Me había distraído y mi vieja ya seguía con su explicación.
–Después se arrepintió, pero ya era tarde para que lo perdonaran. Imaginate, había ofendido a mucha gente.
–Tan sensible que parecía.
–Era sensible –dijo enfáticamente mi vieja–. Pero se dejó llevar por Perón.
–Ese y la… la Eva lo engañaron.
–Claro que lo engañaron. Mirá si Discepolín iba a ser peronista…
–Como Polo.
–A Polo también lo tienen engañado. Es demasiada buena gente. Un ingenuo.
–Claro– aprobó mi tía.
–Cuando todos sus amigos dejaron de saludarlo…
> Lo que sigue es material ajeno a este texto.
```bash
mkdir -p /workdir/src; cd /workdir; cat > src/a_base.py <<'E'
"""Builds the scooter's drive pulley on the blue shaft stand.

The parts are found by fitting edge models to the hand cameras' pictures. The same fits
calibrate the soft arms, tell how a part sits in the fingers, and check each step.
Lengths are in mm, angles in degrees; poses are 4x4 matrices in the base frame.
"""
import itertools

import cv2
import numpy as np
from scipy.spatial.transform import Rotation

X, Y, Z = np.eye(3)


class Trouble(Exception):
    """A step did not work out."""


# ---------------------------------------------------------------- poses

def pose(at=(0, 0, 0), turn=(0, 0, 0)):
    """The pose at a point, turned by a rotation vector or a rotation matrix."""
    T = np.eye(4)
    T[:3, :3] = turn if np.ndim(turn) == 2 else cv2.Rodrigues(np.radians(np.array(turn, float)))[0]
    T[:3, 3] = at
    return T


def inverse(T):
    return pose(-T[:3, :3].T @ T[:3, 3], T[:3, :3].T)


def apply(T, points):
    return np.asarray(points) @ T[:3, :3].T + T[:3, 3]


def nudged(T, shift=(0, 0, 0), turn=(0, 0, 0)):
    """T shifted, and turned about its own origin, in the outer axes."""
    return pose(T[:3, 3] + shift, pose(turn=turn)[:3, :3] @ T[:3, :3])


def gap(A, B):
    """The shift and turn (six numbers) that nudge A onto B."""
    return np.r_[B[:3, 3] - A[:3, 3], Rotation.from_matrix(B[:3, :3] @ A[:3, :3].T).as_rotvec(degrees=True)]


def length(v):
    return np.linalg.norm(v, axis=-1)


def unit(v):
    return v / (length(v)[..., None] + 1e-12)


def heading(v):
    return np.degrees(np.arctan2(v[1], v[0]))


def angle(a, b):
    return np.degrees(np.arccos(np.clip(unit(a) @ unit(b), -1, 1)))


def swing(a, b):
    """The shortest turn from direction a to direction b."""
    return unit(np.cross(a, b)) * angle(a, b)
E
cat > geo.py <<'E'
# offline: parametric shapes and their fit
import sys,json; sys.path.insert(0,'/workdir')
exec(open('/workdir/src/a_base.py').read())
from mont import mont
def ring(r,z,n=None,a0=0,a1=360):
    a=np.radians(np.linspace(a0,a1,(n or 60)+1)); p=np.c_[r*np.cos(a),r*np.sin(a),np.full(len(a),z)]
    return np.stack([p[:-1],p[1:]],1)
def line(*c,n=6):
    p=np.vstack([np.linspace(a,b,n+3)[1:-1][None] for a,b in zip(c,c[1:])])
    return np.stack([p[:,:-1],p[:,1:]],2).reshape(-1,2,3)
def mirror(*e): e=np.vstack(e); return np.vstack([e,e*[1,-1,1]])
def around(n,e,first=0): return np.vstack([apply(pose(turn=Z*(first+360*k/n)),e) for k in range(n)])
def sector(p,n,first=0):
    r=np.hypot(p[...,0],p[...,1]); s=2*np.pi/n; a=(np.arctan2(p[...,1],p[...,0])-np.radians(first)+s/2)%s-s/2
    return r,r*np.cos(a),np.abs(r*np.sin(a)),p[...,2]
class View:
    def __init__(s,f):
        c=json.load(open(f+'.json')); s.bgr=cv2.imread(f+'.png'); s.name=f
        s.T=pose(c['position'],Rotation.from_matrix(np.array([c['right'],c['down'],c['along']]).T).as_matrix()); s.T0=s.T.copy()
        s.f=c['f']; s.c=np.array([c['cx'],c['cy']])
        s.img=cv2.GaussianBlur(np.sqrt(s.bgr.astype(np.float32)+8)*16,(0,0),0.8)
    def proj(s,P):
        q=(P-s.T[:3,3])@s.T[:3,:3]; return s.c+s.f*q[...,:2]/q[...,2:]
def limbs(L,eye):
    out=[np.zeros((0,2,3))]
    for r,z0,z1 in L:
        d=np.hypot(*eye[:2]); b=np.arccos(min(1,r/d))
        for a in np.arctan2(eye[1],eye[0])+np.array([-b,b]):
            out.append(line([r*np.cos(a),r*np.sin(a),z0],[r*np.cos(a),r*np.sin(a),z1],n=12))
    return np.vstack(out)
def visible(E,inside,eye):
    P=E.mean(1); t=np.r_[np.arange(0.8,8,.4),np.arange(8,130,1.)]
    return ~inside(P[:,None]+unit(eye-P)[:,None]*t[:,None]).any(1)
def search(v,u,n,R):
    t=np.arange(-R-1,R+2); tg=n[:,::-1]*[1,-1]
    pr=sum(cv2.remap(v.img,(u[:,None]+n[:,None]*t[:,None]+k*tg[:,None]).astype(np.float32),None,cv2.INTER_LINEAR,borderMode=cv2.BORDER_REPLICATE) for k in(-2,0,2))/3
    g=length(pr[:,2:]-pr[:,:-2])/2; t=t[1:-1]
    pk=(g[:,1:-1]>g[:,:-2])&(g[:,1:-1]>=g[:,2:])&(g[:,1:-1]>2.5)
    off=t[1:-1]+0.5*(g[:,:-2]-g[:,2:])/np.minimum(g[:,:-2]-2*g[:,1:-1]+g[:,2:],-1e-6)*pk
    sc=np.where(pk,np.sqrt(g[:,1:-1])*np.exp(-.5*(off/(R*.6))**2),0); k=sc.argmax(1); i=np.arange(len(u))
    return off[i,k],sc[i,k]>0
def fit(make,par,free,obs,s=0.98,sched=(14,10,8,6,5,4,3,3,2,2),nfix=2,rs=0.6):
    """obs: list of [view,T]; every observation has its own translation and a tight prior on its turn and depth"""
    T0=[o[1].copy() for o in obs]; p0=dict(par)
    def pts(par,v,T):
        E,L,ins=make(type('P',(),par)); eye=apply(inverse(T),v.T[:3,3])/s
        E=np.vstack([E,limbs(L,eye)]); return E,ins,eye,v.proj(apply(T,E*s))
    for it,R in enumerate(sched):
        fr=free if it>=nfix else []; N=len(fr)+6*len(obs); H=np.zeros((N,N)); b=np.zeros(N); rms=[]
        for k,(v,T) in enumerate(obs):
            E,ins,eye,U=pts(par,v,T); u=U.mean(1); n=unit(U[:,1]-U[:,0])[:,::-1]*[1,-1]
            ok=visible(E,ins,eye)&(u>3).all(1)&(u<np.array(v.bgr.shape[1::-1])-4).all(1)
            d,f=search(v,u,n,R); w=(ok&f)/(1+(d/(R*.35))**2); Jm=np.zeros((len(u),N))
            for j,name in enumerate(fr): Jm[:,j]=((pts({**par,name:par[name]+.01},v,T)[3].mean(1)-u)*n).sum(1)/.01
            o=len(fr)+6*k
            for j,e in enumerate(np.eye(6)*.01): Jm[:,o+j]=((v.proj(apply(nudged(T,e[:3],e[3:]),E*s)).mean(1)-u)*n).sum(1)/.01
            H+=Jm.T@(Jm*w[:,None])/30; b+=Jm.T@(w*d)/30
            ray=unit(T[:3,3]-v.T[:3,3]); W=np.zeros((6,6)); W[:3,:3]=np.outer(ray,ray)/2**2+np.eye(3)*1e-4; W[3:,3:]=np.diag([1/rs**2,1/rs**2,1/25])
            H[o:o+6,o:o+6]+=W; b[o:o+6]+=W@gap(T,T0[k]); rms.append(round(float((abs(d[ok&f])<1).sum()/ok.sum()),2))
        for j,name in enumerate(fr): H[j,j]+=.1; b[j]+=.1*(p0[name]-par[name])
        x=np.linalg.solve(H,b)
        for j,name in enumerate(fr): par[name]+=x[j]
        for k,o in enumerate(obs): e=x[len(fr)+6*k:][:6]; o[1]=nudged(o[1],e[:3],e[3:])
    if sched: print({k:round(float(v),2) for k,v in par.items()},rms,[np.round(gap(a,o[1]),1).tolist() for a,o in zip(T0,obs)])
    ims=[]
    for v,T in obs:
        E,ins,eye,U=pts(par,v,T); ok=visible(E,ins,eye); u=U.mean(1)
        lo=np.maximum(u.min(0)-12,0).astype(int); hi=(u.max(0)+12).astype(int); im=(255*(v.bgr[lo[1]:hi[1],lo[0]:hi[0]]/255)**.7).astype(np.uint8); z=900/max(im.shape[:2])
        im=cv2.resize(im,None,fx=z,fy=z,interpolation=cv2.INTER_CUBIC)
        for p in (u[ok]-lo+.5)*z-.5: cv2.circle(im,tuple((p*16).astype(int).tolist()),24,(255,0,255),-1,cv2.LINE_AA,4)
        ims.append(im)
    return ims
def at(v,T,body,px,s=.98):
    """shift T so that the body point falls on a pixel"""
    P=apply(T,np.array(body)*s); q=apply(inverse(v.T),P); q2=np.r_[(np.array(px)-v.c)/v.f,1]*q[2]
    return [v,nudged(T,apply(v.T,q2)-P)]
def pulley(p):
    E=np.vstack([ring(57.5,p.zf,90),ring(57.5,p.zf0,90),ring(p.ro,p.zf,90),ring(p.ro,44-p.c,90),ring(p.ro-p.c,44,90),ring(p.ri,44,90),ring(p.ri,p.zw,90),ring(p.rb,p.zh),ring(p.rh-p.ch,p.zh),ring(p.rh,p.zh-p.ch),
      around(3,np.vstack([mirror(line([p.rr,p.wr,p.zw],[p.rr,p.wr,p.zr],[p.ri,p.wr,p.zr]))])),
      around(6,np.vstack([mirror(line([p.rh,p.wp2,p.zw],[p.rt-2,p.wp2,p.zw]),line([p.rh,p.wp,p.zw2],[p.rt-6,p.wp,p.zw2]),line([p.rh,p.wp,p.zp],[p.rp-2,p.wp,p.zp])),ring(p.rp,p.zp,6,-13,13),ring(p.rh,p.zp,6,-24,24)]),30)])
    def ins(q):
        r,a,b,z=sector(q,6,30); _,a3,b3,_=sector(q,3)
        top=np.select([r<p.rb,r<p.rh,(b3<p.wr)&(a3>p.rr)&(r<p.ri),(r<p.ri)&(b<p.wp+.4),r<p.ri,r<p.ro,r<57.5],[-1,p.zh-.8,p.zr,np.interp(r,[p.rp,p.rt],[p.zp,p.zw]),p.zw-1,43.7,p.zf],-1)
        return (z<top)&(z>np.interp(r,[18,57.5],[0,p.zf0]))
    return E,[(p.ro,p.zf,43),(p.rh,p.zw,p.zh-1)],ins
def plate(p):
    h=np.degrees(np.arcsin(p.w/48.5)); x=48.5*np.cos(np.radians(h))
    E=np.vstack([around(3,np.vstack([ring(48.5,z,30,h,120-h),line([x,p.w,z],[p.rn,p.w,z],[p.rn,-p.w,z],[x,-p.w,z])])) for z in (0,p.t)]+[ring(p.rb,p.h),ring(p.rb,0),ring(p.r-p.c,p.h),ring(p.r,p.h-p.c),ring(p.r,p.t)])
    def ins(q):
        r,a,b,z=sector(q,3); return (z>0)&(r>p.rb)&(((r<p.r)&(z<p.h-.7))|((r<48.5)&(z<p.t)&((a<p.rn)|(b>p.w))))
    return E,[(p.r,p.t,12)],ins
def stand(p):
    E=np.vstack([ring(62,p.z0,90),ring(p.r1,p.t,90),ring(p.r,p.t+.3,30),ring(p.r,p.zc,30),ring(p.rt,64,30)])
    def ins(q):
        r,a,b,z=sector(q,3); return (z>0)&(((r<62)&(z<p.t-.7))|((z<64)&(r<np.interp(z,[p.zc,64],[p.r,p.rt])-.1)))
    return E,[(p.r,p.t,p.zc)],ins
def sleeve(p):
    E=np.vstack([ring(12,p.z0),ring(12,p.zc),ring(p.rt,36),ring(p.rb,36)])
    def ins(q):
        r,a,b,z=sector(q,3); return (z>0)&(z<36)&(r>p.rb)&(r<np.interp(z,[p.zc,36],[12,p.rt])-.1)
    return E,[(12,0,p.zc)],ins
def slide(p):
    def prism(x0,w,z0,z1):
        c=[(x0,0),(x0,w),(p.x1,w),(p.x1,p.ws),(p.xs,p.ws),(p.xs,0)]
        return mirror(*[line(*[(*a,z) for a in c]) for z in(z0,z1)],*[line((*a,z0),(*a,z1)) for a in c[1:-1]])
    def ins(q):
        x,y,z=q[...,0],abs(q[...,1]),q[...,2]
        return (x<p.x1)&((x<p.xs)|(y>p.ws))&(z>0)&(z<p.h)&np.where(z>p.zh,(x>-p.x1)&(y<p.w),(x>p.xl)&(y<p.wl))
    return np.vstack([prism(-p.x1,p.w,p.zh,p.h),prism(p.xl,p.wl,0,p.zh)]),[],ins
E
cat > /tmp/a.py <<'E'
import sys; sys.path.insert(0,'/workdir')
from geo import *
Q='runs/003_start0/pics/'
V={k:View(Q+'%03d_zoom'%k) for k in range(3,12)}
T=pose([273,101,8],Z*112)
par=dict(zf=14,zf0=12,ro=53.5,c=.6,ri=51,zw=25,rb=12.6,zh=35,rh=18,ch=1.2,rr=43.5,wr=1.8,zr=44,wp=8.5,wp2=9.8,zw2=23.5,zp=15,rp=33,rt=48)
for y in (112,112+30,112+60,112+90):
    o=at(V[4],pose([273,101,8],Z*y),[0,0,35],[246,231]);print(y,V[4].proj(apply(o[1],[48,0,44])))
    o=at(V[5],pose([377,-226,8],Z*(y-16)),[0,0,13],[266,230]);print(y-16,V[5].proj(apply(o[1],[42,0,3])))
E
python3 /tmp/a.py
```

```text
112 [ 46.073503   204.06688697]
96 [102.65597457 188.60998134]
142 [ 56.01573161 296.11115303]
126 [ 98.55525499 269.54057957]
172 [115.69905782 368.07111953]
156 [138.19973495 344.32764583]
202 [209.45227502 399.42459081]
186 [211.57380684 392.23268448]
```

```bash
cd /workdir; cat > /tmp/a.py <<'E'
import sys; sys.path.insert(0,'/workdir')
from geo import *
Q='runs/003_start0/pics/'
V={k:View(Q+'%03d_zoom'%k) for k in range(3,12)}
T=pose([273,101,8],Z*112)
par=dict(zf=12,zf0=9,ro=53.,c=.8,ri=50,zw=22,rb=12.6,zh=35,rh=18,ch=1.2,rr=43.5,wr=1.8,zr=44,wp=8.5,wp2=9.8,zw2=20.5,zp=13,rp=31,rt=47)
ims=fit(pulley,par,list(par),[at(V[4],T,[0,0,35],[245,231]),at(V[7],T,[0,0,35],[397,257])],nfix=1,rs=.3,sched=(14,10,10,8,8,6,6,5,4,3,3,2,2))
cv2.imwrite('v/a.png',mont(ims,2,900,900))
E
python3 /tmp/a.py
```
–¿Dejaron de saludar a Polo? No sabía…
–¡De Discepolín estamos hablando!
–Claro, claro.
–Así que cuando dejaron de saludarlo y la gente buena y decente le empezó a dar la espalda, se dio cuenta de lo que había hecho. Todo lo que le quedaba en el mundo eran los peronistas.
–Y la Tania, que la verdá, Nena, era mejor perderla que encontrarla. Le arruinó la vida.
–La vida se la arruinó Perón.
–Sí. Y la Eva.
–Se debe haber muerto de tristeza. O se suicidó.
Mi tía frunció el ceño.
–Para mí que lo mataron.
Mi vieja se alzó de hombros.
–Puede ser.
–Seguro, igual que a Duarte. Lo que pasa –explicó mi tía– es que Rodolfo tiene razón: la prensa estaba toda sedimentada y nadie se enteraba de nada.
Abrí el cuaderno, humedecí con la lengua la punta del lápiz y vacilé: ¿con ce o con ese?